Teacher Introduction

Never Caught

  • Genre: Nonfiction; historical biography
  • Originally Published: 2017
  • Reading Level/Interest: College/Adult
  • Structure/Length: 13 chapters; author’s note, foreword, epilogue, interviews, and notes; approximately 272 pages; approximately 6 hours, 45 minutes on audio
  • Central Concern: Never Caught unveils the story of Ona Judge, an enslaved woman owned by George and Martha Washington, who risked everything for freedom. Erica Armstrong Dunbar illuminates the challenges Judge faced, both in her daring escape and while living as a fugitive. This biography sheds light on the Washingtons’ determined efforts to recapture Judge, offering a critical reexamination of America’s first president and the contradictions of freedom in the nascent United States.
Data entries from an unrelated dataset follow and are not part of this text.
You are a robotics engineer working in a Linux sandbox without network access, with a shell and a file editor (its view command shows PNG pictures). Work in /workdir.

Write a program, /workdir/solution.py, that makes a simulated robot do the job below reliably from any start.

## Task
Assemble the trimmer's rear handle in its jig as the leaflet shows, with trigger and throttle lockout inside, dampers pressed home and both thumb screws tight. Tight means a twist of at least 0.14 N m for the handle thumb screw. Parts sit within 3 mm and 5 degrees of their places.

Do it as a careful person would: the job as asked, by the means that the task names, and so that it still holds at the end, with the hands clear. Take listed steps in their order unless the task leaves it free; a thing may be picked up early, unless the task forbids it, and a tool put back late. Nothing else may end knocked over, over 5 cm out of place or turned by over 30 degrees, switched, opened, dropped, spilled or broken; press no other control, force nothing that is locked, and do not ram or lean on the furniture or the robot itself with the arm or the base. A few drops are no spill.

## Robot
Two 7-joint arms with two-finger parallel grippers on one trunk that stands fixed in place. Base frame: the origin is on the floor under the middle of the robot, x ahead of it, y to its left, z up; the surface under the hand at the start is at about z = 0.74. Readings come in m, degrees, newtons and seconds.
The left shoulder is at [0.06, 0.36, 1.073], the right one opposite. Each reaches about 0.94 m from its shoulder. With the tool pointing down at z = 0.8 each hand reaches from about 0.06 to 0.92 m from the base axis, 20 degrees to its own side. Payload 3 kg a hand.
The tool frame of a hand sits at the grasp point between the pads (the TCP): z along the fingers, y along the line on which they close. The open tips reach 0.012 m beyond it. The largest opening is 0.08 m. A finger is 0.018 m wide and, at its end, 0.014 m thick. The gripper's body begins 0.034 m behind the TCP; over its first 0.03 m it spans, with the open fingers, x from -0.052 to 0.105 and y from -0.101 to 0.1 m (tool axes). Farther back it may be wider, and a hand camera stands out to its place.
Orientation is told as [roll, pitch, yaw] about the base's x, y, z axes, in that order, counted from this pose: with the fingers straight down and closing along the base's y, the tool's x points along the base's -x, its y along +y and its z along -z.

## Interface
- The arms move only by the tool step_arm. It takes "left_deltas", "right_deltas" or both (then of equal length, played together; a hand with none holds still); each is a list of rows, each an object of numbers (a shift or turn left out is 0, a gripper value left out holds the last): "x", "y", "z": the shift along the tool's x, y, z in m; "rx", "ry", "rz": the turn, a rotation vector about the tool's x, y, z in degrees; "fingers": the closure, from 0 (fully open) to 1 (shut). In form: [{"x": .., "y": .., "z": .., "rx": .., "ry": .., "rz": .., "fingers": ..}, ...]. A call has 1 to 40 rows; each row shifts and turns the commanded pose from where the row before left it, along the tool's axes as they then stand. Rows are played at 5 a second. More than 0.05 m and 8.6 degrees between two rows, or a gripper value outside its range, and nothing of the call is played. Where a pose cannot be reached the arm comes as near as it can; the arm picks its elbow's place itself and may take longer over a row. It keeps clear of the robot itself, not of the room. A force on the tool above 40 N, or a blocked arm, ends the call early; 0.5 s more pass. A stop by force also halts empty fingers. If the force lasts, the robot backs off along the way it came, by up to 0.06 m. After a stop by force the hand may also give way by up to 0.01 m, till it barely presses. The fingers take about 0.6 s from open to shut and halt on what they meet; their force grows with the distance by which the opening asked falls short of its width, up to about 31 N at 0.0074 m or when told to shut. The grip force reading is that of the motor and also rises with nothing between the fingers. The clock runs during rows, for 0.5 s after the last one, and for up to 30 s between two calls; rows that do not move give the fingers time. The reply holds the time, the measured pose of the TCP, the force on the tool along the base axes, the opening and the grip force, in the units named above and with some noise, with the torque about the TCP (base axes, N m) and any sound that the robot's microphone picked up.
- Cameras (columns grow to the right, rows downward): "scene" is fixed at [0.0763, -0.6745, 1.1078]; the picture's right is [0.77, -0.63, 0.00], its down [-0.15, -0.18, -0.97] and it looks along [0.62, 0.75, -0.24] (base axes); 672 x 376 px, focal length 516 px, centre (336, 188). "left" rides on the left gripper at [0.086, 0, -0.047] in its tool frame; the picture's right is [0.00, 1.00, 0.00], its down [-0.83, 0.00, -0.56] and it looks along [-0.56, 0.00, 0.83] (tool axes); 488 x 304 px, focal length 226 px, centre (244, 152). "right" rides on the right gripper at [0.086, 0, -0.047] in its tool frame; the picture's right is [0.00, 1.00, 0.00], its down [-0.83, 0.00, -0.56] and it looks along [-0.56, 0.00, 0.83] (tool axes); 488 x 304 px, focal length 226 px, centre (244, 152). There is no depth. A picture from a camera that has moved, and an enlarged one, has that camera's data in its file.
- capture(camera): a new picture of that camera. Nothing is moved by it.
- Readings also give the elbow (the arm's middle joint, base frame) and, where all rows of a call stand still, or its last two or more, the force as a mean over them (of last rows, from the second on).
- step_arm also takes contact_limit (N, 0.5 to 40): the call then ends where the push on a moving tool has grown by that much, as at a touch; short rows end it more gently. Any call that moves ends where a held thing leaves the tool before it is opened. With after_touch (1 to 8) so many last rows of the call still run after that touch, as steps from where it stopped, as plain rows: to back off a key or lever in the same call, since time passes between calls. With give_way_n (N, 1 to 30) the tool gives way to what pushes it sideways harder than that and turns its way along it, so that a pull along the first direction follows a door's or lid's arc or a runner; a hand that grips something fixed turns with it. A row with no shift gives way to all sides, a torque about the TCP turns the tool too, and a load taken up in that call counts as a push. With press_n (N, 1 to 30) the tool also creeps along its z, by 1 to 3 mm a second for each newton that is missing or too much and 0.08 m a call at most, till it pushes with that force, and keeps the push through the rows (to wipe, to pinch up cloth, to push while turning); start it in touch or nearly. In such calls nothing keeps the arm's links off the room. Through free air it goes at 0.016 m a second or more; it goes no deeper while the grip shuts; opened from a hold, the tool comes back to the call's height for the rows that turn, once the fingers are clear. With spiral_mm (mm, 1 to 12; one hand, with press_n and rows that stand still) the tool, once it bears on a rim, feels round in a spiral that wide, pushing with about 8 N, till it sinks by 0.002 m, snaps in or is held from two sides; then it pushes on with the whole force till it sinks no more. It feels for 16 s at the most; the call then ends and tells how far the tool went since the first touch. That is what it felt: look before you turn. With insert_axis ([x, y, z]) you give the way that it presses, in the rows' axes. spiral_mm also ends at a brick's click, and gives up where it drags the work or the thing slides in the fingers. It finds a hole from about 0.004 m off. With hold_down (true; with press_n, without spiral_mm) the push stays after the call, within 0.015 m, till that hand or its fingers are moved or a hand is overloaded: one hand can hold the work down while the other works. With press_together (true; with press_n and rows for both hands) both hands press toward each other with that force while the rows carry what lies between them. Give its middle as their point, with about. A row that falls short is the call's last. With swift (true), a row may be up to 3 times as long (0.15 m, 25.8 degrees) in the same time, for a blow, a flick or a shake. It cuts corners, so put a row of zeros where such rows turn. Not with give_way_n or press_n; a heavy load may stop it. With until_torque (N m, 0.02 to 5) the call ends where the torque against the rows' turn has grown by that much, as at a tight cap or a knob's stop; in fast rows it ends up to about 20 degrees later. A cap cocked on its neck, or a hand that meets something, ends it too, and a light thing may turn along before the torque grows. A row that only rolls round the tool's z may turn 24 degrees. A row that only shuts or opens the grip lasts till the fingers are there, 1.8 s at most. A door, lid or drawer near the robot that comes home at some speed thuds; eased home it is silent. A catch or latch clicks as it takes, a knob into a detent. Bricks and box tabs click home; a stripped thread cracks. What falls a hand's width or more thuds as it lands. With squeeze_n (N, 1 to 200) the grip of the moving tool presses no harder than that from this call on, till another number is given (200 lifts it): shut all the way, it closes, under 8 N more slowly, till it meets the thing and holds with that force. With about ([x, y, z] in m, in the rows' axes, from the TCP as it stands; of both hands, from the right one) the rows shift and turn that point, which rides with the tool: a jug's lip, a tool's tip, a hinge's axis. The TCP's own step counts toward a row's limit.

Consequently, the narrative is both a personal account and a broader exploration of slavery in the American North and the founding era.
  • Potential Sensitivity Issues: Descriptions of slavery, including the treatment of enslaved individuals and the systemic injustices they faced; racial discrimination; struggle for freedom; references to the deaths of family members; references to and threat of sexual violence including rape

Erica Armstrong Dunbar, Author

  • Bio: American historian and academic; often explores African American history and women’s roles within it; work has focused on uncovering the hidden stories of Black women who have been marginalized in historical narratives
  • Other Works: A Fragile Freedom: African American Women and Emancipation in the Antebellum City (2008); She Came to Slay: The Life and Times of Harriet Tubman (2019)
  • Awards: National Book Award (finalist, 2017); Frederick Douglass Book Award (2018)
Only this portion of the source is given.